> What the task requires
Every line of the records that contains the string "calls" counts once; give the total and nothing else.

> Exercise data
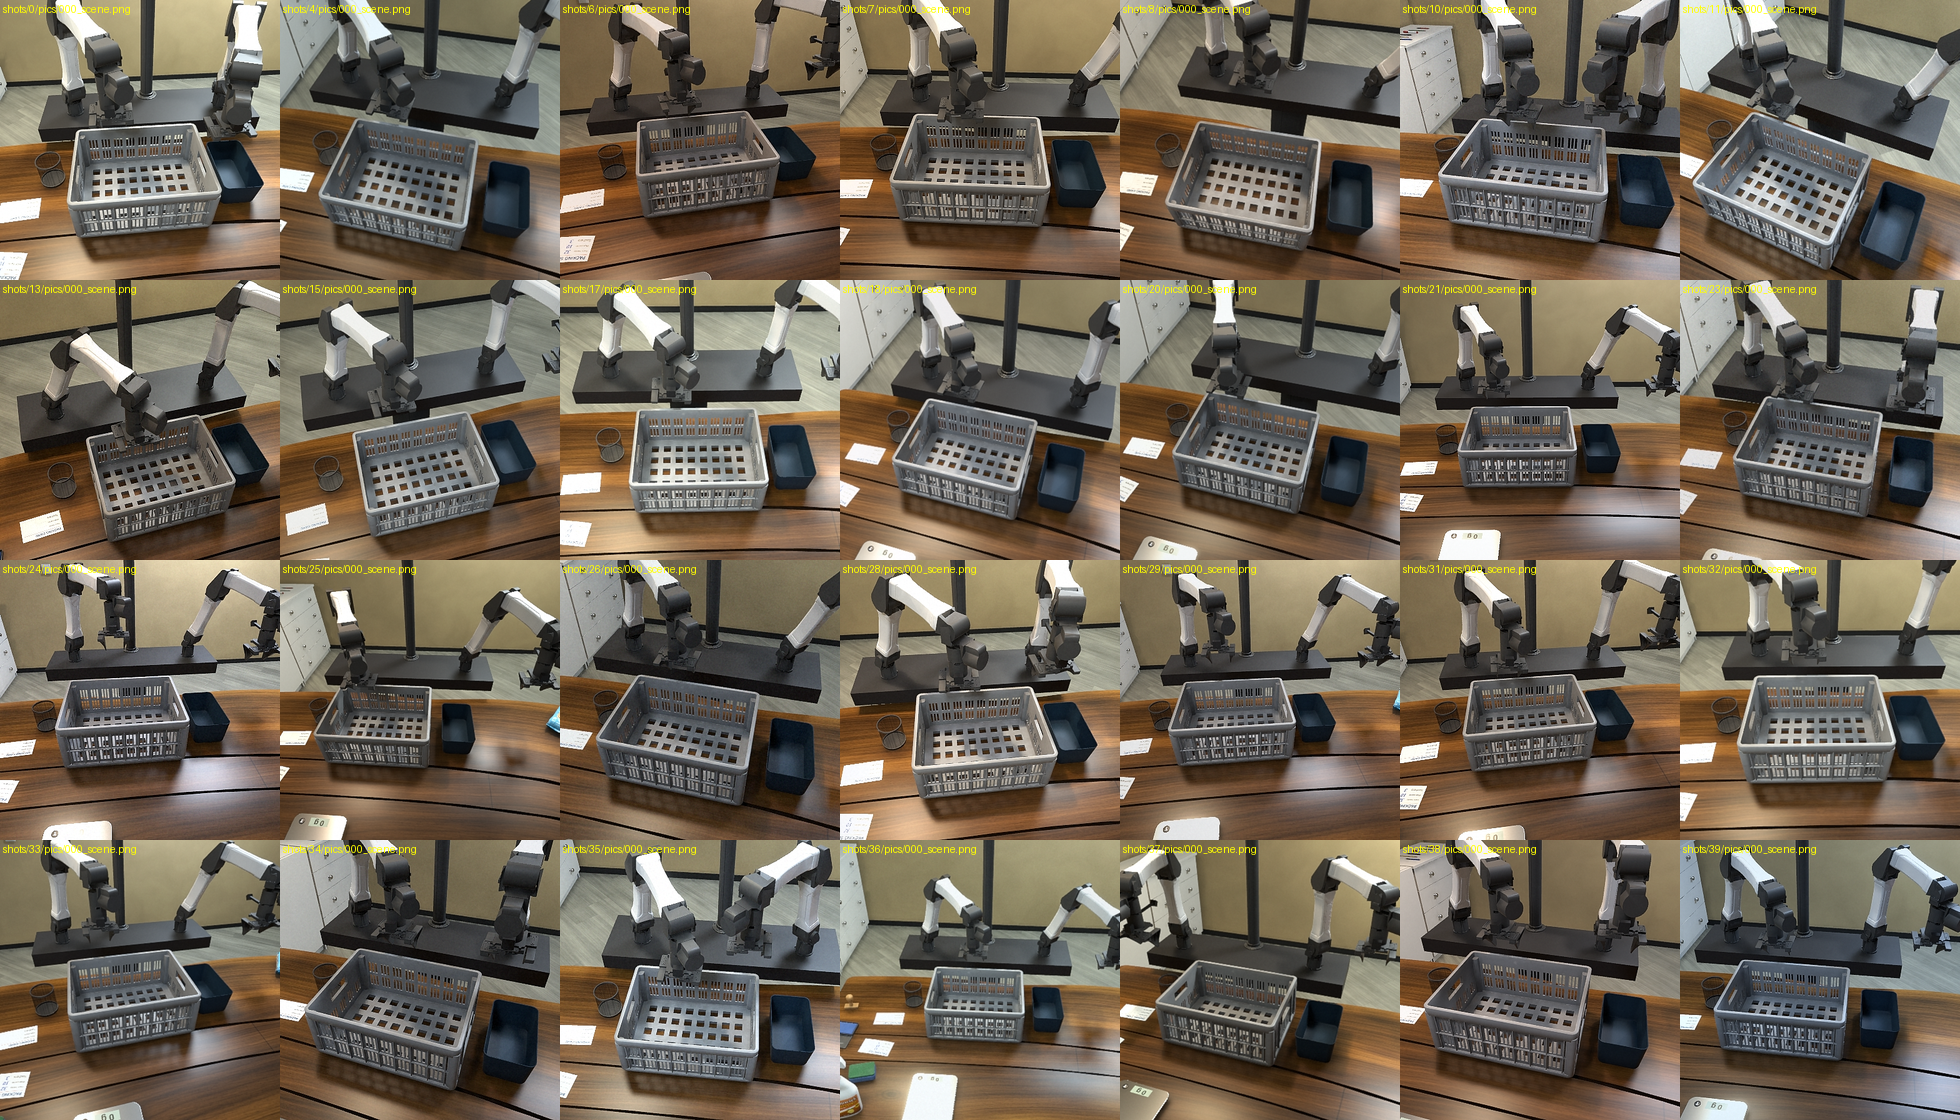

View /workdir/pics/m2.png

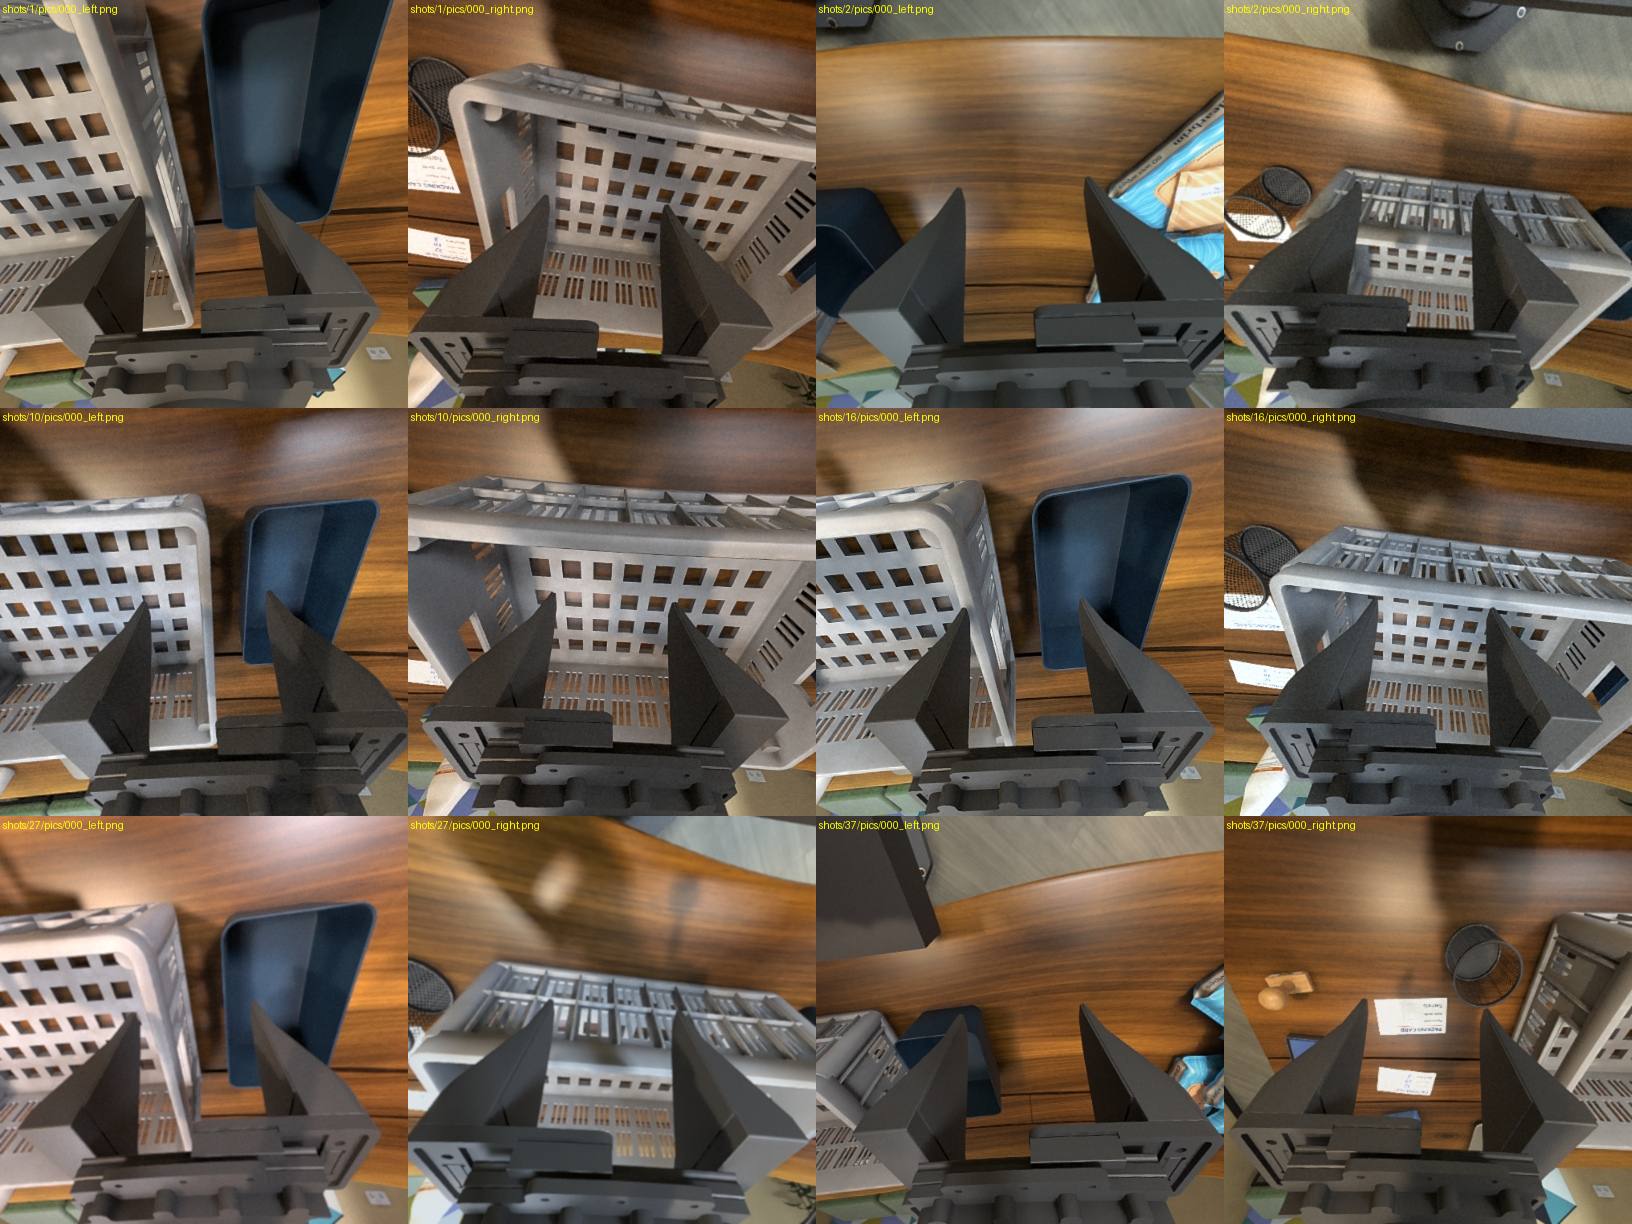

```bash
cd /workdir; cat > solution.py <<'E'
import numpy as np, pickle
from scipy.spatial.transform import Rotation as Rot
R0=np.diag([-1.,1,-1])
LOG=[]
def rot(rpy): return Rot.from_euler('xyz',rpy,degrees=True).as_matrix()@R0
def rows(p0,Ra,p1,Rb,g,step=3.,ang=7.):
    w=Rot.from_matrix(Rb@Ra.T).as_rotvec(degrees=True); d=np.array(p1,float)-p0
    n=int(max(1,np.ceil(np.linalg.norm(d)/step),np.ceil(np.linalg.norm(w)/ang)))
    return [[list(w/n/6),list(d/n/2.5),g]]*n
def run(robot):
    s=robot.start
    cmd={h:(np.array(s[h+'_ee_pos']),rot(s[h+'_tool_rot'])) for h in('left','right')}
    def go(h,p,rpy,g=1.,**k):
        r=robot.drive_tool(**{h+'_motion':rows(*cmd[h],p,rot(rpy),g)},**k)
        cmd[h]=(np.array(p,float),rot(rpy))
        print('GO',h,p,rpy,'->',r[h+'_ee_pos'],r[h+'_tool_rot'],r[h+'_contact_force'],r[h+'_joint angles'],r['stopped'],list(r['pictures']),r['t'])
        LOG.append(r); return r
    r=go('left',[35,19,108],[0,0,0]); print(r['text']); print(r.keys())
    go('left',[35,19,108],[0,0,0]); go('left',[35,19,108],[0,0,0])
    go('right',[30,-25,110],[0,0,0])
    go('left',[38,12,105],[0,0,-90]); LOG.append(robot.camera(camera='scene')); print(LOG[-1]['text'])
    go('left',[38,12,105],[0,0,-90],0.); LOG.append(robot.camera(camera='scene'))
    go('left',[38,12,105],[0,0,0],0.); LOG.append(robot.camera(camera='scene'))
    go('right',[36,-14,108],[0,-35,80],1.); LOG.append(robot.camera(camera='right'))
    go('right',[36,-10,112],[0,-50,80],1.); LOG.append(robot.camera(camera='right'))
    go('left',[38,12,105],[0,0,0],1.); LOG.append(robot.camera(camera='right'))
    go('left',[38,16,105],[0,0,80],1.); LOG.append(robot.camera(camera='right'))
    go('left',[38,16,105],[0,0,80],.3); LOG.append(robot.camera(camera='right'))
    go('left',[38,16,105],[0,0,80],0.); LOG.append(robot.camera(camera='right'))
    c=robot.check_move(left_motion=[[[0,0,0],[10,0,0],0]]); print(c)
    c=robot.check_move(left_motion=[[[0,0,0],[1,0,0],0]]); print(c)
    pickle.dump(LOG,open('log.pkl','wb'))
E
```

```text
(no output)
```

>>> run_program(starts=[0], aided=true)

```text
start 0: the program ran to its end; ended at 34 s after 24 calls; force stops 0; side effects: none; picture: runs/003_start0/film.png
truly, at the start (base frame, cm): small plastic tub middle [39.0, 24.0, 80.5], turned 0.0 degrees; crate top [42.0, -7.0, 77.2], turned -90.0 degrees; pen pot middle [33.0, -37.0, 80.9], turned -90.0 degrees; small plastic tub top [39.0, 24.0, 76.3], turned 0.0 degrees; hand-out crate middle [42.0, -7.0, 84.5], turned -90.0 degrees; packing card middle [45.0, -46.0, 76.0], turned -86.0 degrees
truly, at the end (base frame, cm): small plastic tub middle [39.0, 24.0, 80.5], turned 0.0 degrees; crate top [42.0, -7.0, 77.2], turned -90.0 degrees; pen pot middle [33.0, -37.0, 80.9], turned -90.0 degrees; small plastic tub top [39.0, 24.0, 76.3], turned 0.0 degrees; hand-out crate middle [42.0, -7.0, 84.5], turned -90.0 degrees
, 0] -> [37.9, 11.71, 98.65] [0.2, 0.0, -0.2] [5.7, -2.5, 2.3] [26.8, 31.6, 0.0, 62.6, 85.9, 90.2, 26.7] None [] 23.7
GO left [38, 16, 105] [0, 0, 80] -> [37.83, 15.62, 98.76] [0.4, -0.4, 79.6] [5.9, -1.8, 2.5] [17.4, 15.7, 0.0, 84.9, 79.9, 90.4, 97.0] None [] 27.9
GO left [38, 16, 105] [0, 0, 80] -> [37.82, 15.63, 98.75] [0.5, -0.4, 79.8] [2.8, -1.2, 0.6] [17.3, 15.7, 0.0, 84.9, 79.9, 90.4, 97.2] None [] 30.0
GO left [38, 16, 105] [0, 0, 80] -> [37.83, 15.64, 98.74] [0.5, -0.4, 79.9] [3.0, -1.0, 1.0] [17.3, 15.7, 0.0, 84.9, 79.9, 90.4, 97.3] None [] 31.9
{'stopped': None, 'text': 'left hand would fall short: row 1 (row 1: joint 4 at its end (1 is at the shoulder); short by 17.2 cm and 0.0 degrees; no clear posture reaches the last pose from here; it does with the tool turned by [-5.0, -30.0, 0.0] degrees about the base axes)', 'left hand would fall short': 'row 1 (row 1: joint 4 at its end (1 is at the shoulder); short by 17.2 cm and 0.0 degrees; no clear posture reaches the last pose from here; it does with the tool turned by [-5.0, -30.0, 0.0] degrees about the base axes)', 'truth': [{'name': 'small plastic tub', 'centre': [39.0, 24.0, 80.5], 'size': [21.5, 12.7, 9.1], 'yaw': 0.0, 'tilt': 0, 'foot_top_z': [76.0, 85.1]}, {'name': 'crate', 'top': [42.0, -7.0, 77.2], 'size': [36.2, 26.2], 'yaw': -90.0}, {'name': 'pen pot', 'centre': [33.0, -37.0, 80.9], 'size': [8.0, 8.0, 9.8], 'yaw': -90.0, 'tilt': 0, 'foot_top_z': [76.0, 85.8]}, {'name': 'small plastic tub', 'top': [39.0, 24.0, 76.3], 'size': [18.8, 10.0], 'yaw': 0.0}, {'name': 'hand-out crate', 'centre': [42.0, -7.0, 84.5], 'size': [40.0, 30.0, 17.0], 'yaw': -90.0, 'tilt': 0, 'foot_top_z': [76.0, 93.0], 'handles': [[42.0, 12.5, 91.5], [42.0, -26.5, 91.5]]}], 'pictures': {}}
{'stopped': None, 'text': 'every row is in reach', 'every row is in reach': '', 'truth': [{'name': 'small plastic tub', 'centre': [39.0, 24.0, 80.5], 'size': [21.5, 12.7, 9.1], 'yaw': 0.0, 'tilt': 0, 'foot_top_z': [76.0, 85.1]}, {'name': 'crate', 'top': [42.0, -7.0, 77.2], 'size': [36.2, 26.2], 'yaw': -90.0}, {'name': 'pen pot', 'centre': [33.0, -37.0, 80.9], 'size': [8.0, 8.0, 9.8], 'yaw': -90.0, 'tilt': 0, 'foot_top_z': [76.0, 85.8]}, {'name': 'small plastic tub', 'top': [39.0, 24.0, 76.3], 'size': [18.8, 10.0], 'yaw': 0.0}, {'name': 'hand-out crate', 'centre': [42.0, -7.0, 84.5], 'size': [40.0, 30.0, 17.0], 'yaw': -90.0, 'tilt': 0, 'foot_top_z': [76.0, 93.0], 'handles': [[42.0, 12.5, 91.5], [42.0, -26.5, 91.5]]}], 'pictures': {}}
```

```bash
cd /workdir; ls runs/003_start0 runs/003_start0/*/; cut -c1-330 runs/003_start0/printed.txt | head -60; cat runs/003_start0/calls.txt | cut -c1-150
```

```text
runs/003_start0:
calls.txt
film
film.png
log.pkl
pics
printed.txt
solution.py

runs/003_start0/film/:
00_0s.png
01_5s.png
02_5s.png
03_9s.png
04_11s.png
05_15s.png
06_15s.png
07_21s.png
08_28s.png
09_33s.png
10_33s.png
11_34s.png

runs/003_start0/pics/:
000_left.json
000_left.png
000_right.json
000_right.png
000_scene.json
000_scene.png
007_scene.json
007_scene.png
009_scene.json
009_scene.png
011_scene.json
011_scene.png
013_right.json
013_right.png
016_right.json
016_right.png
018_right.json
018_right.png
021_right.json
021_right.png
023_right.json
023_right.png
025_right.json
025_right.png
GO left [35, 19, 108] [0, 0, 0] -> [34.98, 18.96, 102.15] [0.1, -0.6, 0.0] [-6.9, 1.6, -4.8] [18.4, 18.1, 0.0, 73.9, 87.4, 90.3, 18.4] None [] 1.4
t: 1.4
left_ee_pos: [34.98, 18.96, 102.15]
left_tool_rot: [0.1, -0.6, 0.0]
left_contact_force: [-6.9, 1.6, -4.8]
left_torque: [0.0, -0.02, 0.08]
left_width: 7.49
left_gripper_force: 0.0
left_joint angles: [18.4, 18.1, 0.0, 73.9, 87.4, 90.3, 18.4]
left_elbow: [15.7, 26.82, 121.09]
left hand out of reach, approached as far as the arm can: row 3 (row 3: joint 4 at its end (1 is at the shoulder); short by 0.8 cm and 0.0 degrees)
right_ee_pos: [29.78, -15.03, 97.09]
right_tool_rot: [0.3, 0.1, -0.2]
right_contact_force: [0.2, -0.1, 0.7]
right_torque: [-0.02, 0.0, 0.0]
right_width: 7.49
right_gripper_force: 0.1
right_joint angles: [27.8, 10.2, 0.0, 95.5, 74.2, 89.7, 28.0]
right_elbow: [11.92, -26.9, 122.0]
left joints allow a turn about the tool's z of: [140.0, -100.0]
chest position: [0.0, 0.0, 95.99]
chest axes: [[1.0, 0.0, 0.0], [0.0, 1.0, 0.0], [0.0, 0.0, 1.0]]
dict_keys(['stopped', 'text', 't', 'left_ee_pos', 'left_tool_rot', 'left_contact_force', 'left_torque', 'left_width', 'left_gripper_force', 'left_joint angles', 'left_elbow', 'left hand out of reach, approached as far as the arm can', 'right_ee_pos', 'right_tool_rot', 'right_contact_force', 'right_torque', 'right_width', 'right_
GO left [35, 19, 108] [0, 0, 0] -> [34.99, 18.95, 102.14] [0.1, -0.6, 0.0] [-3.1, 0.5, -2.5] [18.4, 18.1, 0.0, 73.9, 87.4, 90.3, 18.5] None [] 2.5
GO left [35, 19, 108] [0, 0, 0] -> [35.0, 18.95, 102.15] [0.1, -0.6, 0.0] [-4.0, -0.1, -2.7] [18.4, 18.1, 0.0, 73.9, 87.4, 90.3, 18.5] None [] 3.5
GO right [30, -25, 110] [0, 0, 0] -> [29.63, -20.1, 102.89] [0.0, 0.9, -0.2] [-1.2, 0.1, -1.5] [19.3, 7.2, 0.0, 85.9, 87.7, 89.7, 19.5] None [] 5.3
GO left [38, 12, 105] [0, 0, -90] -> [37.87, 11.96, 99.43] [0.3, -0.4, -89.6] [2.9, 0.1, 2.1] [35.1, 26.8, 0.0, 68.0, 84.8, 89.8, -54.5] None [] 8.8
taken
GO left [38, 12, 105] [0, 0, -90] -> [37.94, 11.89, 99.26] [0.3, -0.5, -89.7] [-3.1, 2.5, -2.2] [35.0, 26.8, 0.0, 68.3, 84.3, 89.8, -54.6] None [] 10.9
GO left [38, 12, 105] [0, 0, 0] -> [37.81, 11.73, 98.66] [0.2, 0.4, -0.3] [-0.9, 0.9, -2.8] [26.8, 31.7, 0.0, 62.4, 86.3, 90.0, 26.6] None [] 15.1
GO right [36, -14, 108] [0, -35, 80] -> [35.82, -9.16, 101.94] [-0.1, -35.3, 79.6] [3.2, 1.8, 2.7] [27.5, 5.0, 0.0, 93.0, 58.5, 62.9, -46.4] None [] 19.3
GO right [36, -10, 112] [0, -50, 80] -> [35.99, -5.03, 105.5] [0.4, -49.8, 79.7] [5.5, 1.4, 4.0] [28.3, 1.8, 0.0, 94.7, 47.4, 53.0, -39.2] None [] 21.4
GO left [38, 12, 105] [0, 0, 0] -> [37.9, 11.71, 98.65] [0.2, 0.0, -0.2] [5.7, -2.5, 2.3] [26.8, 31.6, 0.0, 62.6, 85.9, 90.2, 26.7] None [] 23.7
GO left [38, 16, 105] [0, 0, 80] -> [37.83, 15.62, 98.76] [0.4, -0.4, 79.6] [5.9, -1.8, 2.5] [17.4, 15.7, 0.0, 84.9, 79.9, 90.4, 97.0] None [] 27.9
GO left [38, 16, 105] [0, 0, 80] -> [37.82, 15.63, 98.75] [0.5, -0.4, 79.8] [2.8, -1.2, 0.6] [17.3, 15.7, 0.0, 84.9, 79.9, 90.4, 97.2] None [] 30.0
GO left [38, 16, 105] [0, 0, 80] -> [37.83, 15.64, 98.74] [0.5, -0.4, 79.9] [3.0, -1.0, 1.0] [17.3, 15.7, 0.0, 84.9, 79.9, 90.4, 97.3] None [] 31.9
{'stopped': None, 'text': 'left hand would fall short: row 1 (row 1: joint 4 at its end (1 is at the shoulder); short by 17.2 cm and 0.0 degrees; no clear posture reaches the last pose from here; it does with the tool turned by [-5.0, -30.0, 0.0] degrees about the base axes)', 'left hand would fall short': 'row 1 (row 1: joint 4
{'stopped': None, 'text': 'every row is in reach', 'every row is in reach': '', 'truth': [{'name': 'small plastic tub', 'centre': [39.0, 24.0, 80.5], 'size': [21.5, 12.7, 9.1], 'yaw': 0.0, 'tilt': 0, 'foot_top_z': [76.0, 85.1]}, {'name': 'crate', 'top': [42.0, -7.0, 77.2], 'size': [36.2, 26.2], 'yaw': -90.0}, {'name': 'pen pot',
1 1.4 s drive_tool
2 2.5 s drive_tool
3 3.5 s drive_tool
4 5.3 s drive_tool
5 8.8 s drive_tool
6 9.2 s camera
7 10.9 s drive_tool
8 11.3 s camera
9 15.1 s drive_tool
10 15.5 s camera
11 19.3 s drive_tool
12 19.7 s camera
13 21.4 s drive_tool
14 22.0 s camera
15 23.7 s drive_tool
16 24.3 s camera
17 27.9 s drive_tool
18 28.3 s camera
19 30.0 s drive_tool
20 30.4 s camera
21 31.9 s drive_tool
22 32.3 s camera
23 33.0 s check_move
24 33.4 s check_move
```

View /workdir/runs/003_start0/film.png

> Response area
3